Para Francis Ford Coppola, entretanto, Scorsese foi bondoso. Durante a entrega do Prêmio Lumière, na França, o diretor afirmou que os longas do universo dos super-heróis são "desprezíveis":

— Quando Martin diz que a Marvel não faz cinema, ele está certo porque nós esperamos aprender algo com o cinema, algum tipo de conhecimento, iluminação, inspiração. Eu não conheço ninguém que tire algo disso ao ver o mesmo tipo de filme várias e várias vezes seguidas. 

Ele ainda finalizou sua declaração defendendo Scorsese:

— Martin foi bondoso ao dizer que os filmes da Marvel não são cinema, pois eu os acho desprezíveis. 

DIA DEZENOVE

Foto: Divulgação

Já Jon Favreau — que não apenas estrelou uma série de filmes da Marvel como Happy (o motorista e amigo de Tony Stark), como dirigiu o primeiro e segundo filme de Homem de Ferro — decidiu colocar panos quentes na situação. Em entrevista à CNBC, divulgando a série de Star Wars The Mandalorian, da qual é criador, ele afirmou que Scorsese e Coppola são seus heróis e "conquistaram o direito de expressar suas opiniões":

— Eu não faria o que eu faço hoje se eles não tivessem aberto o caminho. Eles serviram como fonte de inspiração para mim. É possível ver isso em Swingers – Curtindo a Noite, quando faço uma referência a Martin. 

Quem concordou com a posição de Favreau foi Bob Iger, nada menos que o CEO da Disney — dona da Marvel Studios. Em uma apresentação no Wall Street Journal Tech Live, também em 22 de outubro, ele afirmou que todos têm o direito de reclamar dos longas, mas que vê as declarações como injustas. 

— Francis Ford Coppola e Martin Scorsese são duas pessoas por quem tenho o maior respeito. Mas, quando Francis utiliza as palavras "esses filmes são desprezíveis"… eu guardo a palavra "desprezível" para alguém que comete assassinatos em massa. Esses são só filmes.

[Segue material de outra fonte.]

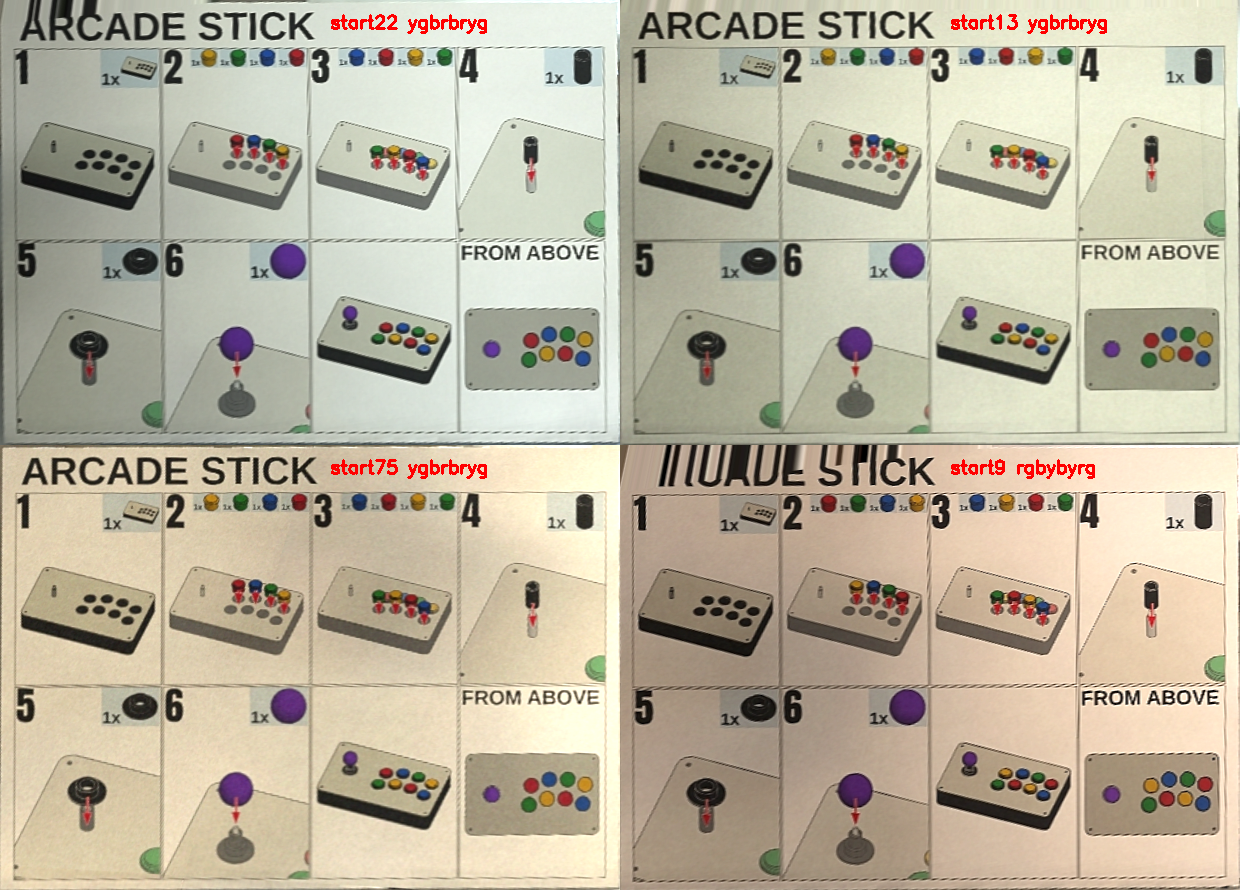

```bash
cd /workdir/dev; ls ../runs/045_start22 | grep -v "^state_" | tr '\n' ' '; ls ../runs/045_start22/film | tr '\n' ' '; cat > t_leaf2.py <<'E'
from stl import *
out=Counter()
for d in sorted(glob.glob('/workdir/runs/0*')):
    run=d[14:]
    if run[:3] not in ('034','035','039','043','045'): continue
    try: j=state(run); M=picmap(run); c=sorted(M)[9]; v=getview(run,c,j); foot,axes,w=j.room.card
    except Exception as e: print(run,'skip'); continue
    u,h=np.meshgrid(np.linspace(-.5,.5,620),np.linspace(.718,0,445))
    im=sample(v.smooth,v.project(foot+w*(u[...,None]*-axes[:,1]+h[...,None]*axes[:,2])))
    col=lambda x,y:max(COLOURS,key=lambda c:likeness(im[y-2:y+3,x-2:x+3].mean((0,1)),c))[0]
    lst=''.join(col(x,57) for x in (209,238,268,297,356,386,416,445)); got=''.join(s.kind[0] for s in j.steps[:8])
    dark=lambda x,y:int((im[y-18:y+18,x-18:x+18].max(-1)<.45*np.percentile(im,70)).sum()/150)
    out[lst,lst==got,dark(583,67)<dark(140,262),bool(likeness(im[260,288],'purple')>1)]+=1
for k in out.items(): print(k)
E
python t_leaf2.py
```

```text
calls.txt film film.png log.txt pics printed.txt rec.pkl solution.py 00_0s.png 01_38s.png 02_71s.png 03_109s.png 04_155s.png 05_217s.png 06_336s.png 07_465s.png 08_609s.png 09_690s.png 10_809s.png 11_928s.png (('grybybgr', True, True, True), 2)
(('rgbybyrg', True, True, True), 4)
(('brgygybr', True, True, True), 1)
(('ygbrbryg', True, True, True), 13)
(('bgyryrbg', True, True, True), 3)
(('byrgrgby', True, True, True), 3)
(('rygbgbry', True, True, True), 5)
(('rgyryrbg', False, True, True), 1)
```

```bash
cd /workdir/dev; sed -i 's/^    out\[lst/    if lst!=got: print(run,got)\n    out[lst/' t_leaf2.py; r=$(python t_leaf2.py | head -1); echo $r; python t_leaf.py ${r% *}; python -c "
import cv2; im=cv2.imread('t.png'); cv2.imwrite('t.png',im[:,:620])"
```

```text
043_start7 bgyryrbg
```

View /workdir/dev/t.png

Ele ainda ressaltou que, independente das críticas, em dez anos os filmes da franquia arrecadaram mais de 18 bilhões de dólares.

DIA VINTE E UM

Foto: Divulgação

Por fim, um dos grandes nomes da Marvel Studio, o ator britânico Benedict Cumberbatch — que interpreta o Dr. Estranho nos cinemas — comentou a polêmica inteira, em entrevista ao The Jenny McCarthy Show. As informações são da Collider.

— Sei que existiu muito debate, nos últimos dias, com esses ótimos cineastas dizendo que as franquias estão tomando conta de tudo. Mas sorte temos nós, atores, que podemos fazer as duas variedades nos pólos de orçamento. Não queremos que um rei mande em tudo e tenha uma espécie de monopólio (com sorte, este não é o caso). E o que nós realmente precisamos é continuar a apoiar os diretores em todos os níveis.